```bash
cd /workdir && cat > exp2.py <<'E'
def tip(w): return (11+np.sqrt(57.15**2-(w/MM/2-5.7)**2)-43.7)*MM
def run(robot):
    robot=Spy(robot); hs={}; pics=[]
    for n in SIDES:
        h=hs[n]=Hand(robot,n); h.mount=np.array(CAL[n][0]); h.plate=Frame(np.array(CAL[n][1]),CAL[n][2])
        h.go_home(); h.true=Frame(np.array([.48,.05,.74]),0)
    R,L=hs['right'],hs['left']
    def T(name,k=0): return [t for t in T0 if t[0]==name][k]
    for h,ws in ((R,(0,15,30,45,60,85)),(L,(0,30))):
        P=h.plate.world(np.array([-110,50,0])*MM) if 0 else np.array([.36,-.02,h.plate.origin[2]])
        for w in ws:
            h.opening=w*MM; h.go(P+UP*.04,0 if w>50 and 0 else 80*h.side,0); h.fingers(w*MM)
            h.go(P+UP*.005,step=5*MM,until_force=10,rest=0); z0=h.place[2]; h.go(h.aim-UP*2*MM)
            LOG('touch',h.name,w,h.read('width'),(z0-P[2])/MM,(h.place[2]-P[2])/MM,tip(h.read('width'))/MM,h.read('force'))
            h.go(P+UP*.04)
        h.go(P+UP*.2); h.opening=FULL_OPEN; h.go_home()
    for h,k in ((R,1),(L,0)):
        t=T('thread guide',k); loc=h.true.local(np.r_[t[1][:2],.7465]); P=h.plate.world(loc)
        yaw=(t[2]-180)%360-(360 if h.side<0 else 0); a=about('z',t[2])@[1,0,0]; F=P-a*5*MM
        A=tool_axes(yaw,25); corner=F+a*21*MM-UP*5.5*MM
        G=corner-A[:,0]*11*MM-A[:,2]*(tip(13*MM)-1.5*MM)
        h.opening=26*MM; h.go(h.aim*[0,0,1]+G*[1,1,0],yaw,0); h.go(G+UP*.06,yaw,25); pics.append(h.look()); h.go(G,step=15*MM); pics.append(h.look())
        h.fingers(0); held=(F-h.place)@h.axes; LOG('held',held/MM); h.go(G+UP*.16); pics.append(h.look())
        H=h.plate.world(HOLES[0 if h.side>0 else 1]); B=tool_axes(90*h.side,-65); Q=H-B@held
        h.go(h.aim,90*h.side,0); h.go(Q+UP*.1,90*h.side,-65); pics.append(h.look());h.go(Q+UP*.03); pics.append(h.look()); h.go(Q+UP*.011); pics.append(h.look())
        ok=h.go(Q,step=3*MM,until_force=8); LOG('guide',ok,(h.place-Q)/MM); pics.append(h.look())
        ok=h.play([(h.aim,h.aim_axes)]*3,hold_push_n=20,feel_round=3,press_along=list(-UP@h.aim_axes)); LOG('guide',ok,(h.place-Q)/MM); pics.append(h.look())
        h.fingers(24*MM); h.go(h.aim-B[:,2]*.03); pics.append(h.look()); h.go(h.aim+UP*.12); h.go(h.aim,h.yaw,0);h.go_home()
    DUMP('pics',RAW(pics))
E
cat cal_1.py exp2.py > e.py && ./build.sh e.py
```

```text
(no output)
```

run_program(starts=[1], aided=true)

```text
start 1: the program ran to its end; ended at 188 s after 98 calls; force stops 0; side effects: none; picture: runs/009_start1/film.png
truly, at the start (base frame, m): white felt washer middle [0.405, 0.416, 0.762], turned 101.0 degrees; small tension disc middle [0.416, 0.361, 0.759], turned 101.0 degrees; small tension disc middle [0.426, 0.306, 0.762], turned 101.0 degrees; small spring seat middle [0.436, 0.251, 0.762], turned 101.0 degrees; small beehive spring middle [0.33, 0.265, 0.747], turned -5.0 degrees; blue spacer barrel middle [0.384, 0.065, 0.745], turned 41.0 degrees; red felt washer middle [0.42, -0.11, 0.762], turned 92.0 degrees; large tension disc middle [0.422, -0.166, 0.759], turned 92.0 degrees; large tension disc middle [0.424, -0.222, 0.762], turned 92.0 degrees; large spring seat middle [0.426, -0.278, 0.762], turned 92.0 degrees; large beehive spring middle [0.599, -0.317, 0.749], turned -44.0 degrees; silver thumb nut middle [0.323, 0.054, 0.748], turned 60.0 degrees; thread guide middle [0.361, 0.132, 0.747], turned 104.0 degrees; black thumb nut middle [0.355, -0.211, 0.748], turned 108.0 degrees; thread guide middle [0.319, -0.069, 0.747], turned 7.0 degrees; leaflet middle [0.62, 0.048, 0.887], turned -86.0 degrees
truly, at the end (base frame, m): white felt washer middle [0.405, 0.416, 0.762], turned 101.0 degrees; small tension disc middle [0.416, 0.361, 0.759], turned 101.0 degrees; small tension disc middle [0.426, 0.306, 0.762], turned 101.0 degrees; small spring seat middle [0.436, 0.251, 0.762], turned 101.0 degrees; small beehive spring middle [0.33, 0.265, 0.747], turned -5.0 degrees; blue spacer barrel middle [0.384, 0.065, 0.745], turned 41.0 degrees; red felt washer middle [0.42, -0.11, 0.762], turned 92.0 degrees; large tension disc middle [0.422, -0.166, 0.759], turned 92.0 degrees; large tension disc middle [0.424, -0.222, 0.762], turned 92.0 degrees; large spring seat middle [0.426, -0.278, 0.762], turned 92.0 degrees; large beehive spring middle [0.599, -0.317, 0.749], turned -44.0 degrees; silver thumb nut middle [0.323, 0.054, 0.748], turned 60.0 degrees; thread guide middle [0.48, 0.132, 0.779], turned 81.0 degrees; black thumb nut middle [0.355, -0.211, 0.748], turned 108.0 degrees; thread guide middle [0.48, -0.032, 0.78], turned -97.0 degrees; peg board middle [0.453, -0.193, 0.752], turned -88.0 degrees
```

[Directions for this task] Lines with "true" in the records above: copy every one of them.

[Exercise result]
        h.go_home(); h.true=Frame(np.array([.48,.05,.74]),0)
        t=T('thread guide',k); loc=h.true.local(np.r_[t[1][:2],.7465]); P=h.plate.world(loc)
run_program(starts=[1], aided=true)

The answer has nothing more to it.